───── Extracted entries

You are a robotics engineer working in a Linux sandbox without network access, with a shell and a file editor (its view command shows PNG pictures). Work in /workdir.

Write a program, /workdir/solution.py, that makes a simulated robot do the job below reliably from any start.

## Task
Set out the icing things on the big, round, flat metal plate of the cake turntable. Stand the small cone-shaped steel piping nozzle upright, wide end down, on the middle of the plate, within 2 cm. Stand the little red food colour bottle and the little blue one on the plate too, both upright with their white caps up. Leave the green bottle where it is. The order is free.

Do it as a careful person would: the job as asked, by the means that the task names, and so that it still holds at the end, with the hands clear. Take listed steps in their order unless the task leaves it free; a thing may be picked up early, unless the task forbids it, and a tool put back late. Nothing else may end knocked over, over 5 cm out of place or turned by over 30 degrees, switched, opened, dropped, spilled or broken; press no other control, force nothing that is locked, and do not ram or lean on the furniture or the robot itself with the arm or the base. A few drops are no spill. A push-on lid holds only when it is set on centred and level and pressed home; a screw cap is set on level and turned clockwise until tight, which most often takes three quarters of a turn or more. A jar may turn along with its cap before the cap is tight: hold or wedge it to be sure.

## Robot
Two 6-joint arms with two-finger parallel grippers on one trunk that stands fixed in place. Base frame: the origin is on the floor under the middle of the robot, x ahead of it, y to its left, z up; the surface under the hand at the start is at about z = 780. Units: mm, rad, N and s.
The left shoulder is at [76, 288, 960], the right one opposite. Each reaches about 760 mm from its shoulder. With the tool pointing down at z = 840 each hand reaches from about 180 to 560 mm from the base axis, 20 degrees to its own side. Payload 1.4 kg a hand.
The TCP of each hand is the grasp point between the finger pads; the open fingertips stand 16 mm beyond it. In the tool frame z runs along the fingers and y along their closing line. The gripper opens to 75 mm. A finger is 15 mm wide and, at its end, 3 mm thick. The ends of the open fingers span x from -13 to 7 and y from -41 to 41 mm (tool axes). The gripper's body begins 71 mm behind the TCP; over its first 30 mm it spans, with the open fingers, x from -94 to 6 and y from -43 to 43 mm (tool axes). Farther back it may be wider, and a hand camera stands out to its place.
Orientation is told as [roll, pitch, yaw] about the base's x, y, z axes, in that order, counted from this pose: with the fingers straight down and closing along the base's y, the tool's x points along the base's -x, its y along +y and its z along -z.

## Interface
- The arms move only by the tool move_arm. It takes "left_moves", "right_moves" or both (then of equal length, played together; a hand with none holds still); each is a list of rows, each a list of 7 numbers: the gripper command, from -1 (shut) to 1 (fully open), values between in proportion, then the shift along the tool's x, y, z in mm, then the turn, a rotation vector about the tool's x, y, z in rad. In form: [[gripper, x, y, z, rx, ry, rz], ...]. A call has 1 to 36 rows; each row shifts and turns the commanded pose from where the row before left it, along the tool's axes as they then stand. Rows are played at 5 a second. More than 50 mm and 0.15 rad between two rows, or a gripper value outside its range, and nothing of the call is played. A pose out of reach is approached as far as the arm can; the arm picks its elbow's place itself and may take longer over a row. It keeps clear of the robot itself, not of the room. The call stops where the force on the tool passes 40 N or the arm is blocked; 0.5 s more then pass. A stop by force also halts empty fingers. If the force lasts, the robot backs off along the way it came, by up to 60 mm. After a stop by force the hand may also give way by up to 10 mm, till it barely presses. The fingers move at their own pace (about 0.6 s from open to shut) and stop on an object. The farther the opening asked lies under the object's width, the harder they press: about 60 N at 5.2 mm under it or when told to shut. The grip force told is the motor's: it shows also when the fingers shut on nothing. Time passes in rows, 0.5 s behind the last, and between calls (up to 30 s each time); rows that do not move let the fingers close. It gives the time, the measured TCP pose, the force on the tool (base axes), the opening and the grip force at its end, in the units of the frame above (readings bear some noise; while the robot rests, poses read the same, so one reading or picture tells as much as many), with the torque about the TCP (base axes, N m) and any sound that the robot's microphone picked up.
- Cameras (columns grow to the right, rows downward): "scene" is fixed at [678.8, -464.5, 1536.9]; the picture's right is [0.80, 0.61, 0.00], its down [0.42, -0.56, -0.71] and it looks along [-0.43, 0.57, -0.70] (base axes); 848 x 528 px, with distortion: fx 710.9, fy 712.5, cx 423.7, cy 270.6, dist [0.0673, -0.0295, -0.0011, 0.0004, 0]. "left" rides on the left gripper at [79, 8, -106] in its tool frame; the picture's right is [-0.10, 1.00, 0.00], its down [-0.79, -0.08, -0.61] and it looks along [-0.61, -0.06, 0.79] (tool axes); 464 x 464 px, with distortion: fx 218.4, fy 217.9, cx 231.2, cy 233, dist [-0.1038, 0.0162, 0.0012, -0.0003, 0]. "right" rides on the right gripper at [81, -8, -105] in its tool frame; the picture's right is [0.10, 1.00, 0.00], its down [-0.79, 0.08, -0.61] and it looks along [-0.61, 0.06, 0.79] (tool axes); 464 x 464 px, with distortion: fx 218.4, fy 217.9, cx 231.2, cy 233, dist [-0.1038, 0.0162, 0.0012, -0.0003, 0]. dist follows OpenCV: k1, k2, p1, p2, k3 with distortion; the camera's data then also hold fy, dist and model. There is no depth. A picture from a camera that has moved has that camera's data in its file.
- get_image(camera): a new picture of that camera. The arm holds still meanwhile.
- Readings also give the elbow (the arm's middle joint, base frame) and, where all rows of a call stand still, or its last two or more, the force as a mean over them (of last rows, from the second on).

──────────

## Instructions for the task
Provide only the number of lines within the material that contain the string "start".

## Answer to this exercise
2